They’ve been called one of the most under-used employee benefits for small businesses. Not only do they allow employees to set aside a portion of their pre-tax salary for qualifying insurance premiums, medical expenses and even child-care expenses, they also reduce employer payroll tax liability by eliminating matching FICA taxes of 7.65 percent and, depending on the state the business is operating in, possibly also workers compensation. What are they? They are Section 125 Cafeteria Plans.
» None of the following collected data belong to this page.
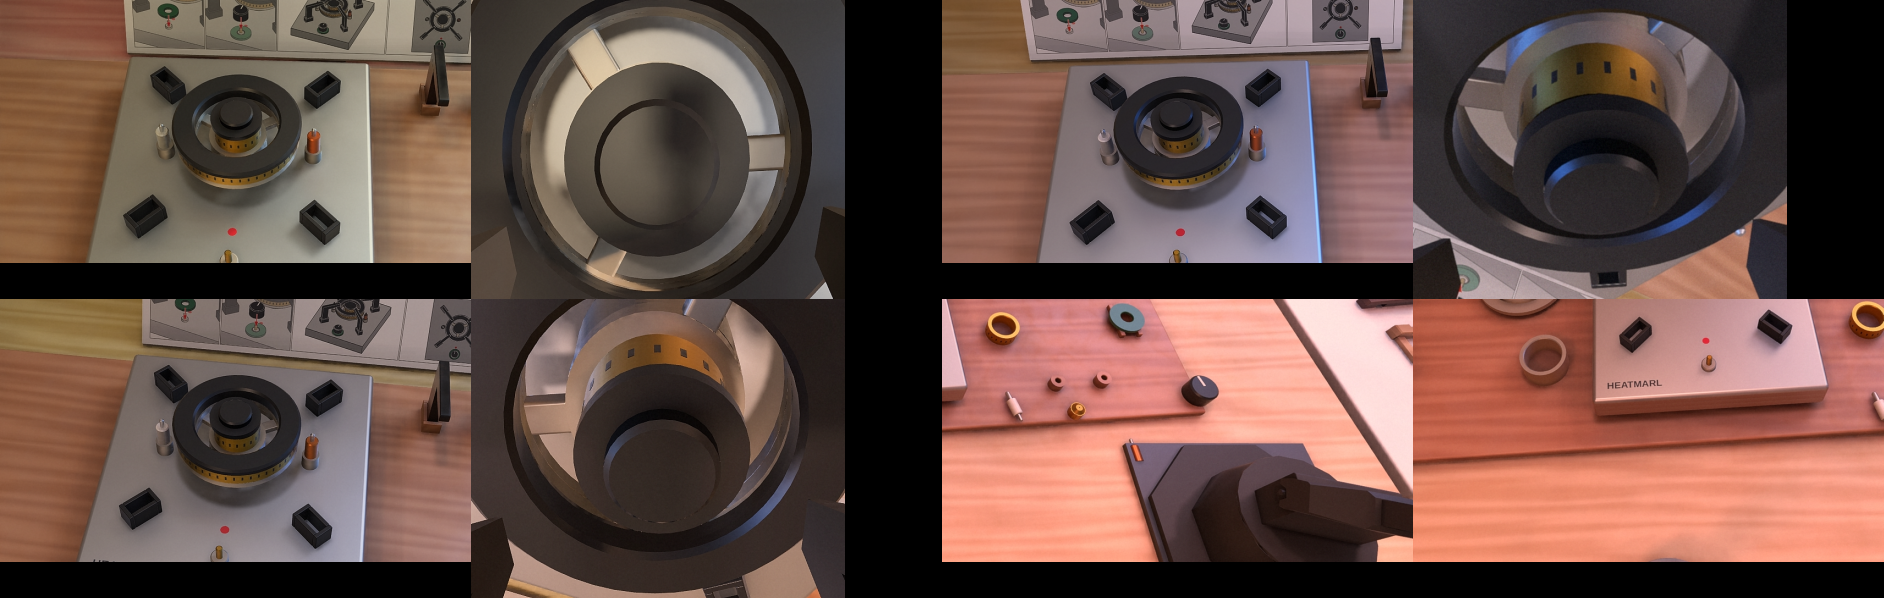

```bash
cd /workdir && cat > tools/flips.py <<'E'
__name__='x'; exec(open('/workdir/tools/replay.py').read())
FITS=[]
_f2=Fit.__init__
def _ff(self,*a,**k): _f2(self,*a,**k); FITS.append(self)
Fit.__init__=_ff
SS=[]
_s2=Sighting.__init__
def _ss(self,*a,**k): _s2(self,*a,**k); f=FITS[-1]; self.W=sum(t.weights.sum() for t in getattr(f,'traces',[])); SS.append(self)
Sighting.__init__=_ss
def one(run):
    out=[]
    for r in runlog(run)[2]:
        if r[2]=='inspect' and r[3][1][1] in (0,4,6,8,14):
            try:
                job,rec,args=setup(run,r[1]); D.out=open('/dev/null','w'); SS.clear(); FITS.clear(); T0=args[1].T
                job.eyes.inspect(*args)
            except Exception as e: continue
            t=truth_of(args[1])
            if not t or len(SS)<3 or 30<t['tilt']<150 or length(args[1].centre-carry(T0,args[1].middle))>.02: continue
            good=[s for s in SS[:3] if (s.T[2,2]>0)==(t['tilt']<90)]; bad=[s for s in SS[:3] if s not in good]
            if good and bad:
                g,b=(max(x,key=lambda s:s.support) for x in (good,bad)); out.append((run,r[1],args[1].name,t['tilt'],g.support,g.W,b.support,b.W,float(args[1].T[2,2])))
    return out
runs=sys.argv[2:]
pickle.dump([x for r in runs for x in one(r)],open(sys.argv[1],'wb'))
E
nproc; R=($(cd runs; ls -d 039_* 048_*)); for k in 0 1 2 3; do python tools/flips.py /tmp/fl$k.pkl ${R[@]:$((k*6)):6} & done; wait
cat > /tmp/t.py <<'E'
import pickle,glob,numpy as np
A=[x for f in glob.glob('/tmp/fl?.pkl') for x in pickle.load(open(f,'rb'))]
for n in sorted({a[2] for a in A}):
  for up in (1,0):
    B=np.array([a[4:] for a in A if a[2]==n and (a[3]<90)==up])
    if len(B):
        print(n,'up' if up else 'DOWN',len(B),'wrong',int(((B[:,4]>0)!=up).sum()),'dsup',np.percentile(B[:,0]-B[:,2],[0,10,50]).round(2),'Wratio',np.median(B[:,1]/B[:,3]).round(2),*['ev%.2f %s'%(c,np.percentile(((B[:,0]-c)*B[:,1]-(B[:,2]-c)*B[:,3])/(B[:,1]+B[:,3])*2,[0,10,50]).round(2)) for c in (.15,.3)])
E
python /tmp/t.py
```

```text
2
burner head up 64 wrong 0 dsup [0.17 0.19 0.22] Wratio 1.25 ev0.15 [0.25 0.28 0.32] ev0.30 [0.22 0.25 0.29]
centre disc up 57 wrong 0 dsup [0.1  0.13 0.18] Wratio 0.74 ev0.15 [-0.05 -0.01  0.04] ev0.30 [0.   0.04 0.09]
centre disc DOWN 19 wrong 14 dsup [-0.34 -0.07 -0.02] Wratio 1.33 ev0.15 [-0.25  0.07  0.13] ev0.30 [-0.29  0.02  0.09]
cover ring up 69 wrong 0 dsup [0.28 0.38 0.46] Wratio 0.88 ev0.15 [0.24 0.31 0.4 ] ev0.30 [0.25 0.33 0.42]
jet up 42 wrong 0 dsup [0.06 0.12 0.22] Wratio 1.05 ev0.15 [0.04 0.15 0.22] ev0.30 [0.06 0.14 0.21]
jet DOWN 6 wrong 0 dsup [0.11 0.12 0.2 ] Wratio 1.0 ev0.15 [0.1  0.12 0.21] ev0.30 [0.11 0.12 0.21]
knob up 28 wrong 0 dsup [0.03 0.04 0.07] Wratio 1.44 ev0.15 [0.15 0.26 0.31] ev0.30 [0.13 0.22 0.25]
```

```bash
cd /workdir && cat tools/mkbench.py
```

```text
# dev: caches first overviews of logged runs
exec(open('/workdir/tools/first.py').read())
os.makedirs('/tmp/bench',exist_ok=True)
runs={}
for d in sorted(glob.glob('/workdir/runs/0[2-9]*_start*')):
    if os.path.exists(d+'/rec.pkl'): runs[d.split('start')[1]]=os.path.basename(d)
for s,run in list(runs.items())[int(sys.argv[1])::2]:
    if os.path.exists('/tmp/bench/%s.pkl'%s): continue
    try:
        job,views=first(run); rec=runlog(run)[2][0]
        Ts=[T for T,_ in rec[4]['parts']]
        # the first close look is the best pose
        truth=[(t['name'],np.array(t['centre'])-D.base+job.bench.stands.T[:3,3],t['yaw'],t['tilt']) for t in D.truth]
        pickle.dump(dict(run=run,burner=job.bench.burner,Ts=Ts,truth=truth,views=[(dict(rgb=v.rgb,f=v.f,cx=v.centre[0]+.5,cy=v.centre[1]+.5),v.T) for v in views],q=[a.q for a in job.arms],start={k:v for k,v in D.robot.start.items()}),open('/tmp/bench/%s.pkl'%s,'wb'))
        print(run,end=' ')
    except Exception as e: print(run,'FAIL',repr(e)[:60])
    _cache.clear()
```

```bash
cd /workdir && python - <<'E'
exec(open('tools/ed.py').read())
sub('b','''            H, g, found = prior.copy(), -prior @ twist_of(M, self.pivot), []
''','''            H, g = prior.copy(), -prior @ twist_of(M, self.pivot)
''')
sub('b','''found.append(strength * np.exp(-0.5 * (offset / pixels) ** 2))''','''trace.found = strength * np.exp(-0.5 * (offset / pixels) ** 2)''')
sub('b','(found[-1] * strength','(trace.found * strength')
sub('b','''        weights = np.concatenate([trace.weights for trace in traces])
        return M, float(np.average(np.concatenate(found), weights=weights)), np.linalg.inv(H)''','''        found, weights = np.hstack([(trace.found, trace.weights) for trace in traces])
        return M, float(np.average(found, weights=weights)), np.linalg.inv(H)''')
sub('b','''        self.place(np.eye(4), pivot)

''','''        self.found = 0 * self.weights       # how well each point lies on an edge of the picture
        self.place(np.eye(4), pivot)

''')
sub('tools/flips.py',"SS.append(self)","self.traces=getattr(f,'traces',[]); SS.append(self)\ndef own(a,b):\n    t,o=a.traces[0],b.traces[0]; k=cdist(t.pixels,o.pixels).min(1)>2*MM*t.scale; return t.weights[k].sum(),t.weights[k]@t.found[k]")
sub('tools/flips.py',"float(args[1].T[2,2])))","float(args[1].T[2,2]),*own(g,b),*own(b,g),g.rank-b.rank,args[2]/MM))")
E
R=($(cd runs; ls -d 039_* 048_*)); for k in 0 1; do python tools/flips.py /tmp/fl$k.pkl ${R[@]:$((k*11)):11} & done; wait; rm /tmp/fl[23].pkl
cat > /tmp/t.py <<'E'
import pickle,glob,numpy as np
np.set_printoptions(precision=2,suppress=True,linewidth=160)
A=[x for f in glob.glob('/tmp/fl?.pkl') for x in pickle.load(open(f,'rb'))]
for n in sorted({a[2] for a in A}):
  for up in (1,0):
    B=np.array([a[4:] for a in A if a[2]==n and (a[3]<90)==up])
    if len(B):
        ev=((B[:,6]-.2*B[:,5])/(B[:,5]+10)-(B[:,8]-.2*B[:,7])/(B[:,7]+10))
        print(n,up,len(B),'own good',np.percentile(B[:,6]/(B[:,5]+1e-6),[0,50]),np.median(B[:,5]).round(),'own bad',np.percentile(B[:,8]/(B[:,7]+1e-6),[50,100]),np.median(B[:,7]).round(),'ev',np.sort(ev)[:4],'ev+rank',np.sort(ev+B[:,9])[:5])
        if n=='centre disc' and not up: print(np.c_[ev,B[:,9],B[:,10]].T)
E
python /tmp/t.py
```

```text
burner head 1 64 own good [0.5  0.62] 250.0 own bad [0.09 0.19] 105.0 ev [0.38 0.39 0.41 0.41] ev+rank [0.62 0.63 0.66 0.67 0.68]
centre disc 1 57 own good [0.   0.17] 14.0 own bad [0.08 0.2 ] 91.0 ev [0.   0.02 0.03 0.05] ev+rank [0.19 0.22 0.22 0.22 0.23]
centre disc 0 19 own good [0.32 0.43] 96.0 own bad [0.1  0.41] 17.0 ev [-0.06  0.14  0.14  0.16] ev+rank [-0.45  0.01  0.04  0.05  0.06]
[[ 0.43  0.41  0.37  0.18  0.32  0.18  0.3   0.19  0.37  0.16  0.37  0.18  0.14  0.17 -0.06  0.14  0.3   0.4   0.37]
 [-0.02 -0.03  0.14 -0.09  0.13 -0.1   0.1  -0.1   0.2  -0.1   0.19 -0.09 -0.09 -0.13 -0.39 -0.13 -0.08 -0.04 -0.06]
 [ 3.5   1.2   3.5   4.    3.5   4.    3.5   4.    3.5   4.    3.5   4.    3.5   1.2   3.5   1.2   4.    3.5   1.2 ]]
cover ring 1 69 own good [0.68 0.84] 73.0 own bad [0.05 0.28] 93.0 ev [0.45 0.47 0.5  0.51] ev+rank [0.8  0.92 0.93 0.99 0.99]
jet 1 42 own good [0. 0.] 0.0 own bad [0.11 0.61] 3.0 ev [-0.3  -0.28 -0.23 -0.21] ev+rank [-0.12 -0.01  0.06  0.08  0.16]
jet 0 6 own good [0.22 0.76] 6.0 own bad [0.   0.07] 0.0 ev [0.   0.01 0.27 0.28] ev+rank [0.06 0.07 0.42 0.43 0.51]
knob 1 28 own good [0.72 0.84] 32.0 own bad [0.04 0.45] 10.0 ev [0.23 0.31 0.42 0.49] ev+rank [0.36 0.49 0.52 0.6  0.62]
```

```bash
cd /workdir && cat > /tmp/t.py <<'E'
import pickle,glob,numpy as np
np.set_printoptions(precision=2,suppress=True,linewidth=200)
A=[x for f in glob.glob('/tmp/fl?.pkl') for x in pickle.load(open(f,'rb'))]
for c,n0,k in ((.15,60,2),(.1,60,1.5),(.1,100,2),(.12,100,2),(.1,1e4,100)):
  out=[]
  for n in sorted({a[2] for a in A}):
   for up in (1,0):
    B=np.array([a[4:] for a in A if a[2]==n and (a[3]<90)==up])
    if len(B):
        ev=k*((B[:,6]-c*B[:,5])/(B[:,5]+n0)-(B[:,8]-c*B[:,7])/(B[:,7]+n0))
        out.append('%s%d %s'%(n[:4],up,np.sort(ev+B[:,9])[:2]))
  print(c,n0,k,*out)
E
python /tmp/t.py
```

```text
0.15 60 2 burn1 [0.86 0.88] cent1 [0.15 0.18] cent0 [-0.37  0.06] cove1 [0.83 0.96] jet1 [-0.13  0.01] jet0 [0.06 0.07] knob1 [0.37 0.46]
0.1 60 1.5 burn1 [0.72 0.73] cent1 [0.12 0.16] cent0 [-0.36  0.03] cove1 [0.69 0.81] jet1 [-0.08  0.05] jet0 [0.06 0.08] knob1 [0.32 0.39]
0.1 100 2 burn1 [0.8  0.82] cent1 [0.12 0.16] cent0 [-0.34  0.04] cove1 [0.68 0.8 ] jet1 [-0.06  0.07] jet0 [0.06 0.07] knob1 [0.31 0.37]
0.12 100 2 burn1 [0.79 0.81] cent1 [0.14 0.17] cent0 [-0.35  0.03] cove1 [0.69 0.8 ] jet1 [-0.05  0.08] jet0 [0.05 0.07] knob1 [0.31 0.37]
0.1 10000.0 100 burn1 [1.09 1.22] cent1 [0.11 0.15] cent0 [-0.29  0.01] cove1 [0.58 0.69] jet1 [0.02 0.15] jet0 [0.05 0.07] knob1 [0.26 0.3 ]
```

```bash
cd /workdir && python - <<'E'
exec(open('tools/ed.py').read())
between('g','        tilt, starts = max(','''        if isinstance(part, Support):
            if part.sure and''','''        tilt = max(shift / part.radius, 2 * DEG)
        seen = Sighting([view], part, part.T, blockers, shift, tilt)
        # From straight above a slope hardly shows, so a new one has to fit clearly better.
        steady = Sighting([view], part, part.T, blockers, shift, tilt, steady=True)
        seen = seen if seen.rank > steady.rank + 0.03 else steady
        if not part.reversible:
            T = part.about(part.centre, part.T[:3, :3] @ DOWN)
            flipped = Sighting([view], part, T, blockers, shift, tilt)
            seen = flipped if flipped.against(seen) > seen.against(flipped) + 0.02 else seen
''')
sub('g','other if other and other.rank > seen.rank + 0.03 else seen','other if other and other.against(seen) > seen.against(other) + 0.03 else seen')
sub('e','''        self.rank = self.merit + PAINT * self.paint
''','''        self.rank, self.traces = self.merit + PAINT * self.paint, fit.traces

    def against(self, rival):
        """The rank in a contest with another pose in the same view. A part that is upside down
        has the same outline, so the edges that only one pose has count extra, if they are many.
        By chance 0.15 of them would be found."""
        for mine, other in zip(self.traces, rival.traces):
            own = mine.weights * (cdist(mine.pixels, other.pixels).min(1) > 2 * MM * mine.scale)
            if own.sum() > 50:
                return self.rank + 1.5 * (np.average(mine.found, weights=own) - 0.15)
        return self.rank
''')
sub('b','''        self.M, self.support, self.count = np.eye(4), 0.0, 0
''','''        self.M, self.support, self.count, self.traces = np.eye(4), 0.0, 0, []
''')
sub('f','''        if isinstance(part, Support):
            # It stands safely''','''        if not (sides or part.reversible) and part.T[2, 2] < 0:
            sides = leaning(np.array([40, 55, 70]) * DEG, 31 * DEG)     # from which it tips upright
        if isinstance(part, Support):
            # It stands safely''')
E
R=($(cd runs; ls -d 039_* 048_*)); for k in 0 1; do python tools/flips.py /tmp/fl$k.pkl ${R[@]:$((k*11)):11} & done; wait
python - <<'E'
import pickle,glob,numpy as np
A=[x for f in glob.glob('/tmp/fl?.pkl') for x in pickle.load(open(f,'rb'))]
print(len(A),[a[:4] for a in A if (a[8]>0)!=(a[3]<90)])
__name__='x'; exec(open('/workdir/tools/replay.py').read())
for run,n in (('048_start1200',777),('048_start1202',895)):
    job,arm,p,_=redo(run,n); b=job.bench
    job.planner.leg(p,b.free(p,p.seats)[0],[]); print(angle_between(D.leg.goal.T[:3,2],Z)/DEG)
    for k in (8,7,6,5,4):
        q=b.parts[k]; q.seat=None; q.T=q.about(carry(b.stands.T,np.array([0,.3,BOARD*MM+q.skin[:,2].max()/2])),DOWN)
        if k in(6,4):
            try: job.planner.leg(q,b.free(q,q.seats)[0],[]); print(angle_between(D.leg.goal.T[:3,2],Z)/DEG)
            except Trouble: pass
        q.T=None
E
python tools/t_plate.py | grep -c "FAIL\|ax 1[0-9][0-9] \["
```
Despite the fact that Section 125, or cafeteria, plans appear to be a win-win proposition, MSNBC reports that only 8 percent of full-time workers choose them, according to the Employee Benefit Research Institute. This is not terribly surprising since Section 125 Cafeteria Plans, named after the Internal Revenue Code Section defining them, have a difficult reputation. Difficult reputation or not, there are signs that cafeteria plans are growing in popularity among businesses of all sizes and their employees.
“As healthcare costs and workers comp rates continue to rise, 125 plans will become more popular with employers,” Leonard Sanicola, senior practice leader at WorldatWork, a nonprofit association for compensation and benefits education, told MSNBC. “2006 will be the year when you see large employers offering these plans in conjunction with traditional plans, with the goal down the road of making 125 plans the only ones offered so that employees become more accountable for their expenses.”
There are two reasons a business, especially a small business, should consider a section 125 plan. According to www.coredocument.com Core Documents, Inc., a provider of Internal Revenue Service(IRS) and Department of Labor (DOL) compliant Plan Documents and Do-It-Yourself Kits for employers, the reasons are:
- Implementing a Section 125 plan can “soften the blow” of increases in premiums on employees, if you also offer traditional healthcare benefits.
- Every dollar run through a Section 125 plan reduces an employer’s payroll. Therefore the employer does not have to pay FICA or workers compensation premiums, depending on the state where the business is located.
The three reasons Core Documents gives for employees to consider a cafeteria plan are:
- Participation in a Section 125 plan reduces the employee’s taxable salary and increases the percentage of their take-home pay.
- The effects of increases in insurance premiums, co-pays, deductibles, etc. are minimized because, through a Health Flexible Savings Account (FSA), employees can set aside funds to cover the increased costs.
- Employees receive a greater deduction on dependent care expenses than is available from the traditional tax credit at the end of the year.
Employees frequently cite the “use it or lose it” aspect of FSAs as the main reason they do not participate in cafeteria plans. The IRS, in May, issued a new rule aimed at mitigating some of that barrier by providing a two-month “grace period” during which unused FSA funds from 2005 can be carried over into 2006 as long as the plan has been amended to allow for such carryover prior to the end of the year. Another means of reducing the risk of losing unused funds at the end of the year is for employees to do better a job of estimating annual healthcare costs at the start of the year. Benefitsnews.com provides these tips for estimating how much should be put aside in an FSA:
- Determine the expenses related to regular visits to doctors, nurses or dentists. Don’t forget eye exams, mammograms, flu shots, and anything else you or family members are likely to do during the coming year.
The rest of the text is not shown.